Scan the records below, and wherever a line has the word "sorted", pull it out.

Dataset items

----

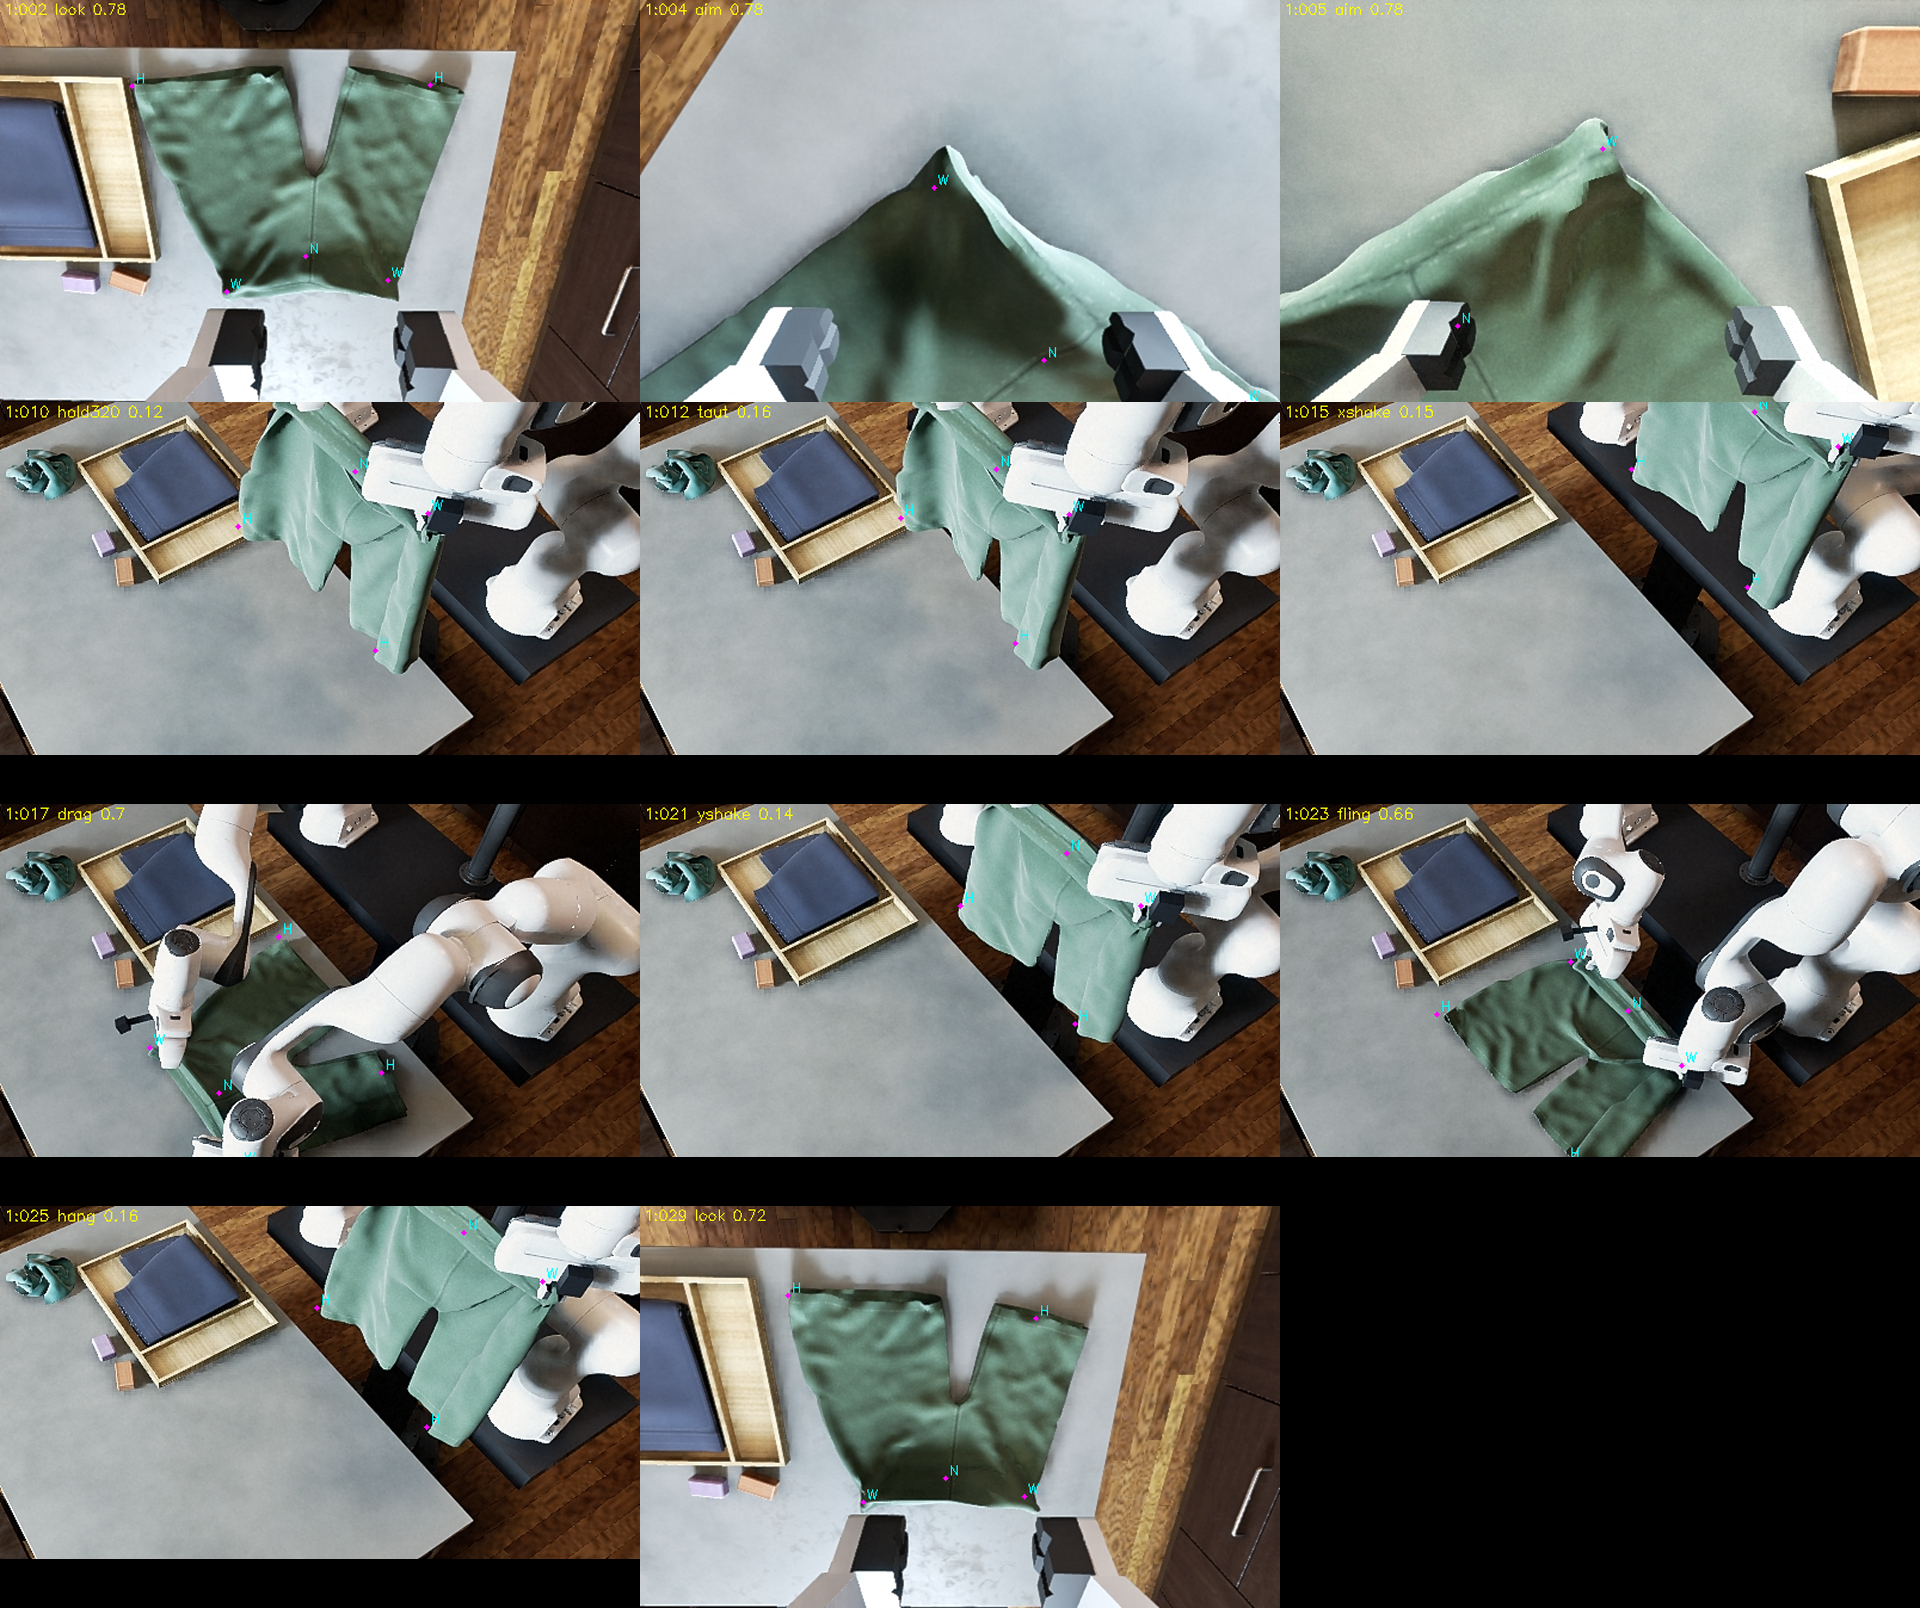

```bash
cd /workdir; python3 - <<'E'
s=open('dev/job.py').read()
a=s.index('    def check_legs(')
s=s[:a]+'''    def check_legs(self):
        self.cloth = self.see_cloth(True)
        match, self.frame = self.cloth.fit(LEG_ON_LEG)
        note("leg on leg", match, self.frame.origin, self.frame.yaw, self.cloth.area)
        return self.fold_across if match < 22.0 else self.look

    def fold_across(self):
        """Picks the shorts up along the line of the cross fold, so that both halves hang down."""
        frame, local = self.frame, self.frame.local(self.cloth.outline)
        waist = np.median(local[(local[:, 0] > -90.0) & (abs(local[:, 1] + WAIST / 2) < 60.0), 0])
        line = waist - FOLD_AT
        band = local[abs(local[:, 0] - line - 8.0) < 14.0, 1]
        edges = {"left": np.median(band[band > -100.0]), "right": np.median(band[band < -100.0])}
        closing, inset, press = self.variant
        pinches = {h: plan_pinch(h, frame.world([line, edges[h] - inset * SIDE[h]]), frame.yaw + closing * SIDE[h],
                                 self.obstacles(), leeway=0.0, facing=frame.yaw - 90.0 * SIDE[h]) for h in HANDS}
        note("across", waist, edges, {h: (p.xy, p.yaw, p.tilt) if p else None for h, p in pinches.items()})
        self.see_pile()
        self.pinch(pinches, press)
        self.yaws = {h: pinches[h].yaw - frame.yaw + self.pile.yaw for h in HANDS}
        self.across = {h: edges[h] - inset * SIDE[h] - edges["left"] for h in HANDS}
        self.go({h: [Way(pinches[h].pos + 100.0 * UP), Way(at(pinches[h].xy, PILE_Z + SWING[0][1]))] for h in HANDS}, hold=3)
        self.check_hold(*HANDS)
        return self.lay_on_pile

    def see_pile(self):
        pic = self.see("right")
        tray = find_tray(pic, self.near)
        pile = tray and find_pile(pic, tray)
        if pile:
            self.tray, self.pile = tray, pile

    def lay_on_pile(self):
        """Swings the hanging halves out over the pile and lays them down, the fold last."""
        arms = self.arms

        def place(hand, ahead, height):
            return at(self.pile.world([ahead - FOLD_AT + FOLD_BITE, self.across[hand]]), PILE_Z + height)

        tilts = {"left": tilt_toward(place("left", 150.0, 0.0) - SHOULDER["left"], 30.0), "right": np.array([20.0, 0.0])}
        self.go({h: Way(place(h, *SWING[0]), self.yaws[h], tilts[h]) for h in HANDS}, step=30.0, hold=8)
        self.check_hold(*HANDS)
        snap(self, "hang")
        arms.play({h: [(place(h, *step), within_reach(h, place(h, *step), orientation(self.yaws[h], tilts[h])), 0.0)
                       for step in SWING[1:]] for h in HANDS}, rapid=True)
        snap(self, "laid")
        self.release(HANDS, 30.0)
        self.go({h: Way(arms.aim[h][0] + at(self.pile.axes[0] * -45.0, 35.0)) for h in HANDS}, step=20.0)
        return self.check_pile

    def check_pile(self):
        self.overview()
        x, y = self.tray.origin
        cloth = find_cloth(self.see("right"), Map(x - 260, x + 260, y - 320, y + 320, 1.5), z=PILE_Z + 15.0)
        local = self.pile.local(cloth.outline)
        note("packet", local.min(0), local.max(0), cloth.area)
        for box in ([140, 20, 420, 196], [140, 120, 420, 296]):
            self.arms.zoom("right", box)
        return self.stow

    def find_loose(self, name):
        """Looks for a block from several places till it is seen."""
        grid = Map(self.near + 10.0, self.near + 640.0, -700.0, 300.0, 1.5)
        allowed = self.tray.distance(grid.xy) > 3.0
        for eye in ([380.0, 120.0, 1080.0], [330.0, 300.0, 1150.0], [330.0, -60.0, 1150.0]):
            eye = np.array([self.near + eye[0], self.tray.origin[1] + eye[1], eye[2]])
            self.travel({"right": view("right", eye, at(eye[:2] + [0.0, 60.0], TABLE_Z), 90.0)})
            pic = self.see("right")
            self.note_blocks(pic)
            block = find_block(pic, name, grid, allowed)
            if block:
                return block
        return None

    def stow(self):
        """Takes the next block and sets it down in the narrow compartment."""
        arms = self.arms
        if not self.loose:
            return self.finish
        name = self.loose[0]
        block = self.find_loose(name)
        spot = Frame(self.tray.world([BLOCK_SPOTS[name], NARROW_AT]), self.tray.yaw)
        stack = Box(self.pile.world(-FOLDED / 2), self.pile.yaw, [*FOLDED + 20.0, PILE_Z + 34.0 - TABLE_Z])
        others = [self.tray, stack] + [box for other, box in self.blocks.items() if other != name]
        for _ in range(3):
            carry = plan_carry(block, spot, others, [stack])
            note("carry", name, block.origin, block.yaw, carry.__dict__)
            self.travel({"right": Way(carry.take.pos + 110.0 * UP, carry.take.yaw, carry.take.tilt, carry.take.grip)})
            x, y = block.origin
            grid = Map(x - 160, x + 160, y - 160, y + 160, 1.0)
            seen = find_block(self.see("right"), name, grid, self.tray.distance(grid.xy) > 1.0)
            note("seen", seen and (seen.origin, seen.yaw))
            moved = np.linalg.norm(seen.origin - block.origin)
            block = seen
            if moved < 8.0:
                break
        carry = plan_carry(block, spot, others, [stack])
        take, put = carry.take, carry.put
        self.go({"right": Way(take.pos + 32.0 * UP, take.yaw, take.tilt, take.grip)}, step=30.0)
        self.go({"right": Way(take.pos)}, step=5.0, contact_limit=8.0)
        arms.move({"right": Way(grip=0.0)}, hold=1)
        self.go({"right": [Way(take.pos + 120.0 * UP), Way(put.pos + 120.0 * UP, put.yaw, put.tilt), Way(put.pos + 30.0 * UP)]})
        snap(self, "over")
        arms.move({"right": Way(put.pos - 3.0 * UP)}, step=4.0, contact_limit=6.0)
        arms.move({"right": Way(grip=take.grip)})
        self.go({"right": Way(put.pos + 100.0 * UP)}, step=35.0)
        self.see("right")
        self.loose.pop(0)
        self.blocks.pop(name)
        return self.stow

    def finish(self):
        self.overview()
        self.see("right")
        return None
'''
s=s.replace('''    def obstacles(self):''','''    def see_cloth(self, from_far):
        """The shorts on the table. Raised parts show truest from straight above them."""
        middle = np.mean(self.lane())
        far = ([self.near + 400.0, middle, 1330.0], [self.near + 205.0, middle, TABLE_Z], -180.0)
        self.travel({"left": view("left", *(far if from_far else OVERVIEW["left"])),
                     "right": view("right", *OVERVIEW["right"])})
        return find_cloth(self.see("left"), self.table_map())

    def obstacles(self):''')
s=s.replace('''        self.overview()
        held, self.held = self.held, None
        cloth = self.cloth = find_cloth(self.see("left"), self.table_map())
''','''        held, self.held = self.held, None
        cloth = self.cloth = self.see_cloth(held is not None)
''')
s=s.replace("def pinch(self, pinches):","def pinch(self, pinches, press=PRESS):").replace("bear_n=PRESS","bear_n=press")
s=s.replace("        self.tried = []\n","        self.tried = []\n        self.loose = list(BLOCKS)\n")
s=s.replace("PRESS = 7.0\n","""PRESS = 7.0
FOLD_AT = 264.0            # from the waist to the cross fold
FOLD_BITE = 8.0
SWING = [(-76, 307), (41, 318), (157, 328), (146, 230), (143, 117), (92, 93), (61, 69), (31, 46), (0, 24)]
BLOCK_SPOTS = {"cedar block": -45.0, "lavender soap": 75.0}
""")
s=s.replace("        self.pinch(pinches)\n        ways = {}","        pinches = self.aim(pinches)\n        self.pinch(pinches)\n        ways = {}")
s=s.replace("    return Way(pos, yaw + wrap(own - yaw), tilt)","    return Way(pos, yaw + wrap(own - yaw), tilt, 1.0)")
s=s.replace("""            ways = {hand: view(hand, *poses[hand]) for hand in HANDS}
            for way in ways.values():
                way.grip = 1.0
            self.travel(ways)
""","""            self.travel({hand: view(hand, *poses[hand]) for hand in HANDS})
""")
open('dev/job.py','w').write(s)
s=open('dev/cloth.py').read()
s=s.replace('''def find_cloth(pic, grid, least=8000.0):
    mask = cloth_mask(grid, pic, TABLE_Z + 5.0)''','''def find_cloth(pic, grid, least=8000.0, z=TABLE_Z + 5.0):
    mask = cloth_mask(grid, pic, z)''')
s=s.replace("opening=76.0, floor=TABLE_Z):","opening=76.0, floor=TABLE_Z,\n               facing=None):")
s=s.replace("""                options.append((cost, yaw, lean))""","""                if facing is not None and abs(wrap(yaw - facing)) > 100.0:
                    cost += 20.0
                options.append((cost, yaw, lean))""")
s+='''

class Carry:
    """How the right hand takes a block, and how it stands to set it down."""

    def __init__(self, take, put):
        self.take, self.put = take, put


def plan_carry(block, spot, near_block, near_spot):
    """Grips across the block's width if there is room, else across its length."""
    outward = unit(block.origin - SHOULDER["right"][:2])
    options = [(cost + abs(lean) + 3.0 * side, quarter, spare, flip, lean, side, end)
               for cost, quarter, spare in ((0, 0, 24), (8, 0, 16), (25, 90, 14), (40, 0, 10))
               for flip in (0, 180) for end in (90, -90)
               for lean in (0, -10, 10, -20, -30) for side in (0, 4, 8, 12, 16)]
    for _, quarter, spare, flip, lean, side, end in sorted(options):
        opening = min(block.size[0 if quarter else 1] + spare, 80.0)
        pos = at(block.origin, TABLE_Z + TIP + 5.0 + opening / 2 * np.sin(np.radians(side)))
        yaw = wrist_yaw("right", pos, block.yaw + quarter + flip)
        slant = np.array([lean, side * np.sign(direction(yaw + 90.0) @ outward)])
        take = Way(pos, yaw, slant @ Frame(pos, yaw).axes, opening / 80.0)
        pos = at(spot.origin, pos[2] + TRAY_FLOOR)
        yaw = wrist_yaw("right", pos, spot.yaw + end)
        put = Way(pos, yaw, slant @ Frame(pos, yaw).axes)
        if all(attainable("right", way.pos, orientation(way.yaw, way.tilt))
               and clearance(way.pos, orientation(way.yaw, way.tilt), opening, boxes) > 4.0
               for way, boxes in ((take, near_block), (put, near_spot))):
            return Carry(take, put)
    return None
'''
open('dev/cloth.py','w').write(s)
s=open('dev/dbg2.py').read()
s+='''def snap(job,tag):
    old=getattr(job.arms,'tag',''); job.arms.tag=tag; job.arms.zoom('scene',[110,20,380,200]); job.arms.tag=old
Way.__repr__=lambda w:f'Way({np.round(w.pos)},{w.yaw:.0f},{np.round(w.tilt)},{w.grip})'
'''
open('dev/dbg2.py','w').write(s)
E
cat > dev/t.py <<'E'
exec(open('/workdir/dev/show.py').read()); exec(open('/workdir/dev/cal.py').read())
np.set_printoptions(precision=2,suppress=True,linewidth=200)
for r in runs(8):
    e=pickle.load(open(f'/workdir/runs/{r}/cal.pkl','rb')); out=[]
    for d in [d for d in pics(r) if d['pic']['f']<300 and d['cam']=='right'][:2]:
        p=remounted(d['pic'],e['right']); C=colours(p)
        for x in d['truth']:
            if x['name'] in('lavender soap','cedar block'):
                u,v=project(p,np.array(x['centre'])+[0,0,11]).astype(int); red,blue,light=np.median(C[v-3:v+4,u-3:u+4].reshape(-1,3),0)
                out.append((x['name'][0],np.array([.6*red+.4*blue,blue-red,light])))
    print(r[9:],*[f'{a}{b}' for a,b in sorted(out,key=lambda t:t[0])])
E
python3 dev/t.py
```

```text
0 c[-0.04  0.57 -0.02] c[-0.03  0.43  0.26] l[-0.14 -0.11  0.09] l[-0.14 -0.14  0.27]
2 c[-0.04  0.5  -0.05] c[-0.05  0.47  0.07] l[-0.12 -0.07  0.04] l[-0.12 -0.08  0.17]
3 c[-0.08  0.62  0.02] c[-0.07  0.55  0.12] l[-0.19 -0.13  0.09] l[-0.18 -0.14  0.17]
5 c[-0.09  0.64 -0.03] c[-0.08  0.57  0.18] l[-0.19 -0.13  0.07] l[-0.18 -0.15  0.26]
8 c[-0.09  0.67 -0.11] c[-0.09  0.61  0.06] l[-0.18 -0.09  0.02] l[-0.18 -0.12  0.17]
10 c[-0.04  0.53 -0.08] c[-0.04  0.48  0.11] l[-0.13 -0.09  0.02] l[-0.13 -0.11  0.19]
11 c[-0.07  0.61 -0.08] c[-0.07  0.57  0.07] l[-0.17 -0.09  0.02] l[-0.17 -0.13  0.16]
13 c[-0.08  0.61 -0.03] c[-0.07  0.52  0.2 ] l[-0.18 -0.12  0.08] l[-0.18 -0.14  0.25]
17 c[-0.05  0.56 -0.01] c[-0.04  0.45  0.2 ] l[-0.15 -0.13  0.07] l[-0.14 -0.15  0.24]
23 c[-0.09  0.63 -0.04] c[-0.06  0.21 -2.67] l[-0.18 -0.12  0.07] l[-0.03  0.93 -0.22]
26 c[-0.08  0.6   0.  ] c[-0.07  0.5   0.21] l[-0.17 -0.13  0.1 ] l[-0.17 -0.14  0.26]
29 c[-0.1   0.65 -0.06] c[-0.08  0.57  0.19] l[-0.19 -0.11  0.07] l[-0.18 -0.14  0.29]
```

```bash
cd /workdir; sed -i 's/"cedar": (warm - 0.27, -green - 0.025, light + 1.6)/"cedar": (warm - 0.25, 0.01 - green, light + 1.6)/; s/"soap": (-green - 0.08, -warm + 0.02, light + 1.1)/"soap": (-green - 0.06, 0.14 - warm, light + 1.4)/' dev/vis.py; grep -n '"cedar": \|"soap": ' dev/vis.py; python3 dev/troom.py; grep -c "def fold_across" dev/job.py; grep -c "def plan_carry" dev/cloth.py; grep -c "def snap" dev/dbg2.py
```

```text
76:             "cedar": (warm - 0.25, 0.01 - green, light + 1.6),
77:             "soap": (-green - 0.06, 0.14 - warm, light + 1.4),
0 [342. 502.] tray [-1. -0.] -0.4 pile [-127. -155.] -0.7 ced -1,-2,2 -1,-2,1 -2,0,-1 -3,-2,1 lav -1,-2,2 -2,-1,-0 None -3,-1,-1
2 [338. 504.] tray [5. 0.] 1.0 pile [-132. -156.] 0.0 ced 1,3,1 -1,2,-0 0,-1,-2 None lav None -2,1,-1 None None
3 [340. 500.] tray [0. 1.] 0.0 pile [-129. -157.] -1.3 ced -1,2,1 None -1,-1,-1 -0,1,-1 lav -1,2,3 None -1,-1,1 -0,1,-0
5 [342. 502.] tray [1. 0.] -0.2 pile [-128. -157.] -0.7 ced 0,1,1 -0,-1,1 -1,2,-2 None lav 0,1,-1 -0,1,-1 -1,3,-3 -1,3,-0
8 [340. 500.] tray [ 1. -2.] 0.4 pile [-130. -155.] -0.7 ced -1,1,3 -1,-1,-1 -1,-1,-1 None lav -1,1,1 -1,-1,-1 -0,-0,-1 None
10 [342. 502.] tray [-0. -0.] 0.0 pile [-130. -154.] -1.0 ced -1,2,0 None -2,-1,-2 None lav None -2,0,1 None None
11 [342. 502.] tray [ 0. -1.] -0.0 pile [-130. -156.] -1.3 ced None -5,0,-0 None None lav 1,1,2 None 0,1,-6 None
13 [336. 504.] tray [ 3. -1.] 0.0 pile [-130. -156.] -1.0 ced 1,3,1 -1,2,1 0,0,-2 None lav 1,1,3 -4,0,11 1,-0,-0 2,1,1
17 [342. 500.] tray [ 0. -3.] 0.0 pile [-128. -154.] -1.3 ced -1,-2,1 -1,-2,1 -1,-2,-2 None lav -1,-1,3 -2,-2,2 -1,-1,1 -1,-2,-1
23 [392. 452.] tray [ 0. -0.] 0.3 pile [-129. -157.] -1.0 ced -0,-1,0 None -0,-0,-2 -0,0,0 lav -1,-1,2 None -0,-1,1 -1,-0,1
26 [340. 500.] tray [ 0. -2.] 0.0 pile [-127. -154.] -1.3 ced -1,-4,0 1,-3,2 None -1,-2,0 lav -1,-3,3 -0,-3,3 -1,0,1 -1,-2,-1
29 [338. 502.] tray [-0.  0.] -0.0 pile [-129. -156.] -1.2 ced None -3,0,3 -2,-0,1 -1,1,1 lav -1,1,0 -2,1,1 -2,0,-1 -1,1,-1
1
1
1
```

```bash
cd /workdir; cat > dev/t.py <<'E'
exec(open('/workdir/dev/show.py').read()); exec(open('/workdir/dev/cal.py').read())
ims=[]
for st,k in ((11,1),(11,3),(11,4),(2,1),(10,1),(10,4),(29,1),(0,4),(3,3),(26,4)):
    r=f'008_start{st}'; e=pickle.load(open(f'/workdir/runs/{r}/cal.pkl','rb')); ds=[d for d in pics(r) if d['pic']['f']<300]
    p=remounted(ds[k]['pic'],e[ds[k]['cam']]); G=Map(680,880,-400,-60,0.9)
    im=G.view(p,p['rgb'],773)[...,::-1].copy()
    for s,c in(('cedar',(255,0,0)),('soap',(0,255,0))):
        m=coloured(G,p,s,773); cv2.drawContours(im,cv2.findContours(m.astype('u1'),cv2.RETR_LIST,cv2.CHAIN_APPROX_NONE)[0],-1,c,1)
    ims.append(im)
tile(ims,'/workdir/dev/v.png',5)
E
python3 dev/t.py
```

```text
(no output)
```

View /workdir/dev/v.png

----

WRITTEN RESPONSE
    for _, quarter, spare, flip, lean, side, end in sorted(options):
    print(r[9:],*[f'{a}{b}' for a,b in sorted(out,key=lambda t:t[0])])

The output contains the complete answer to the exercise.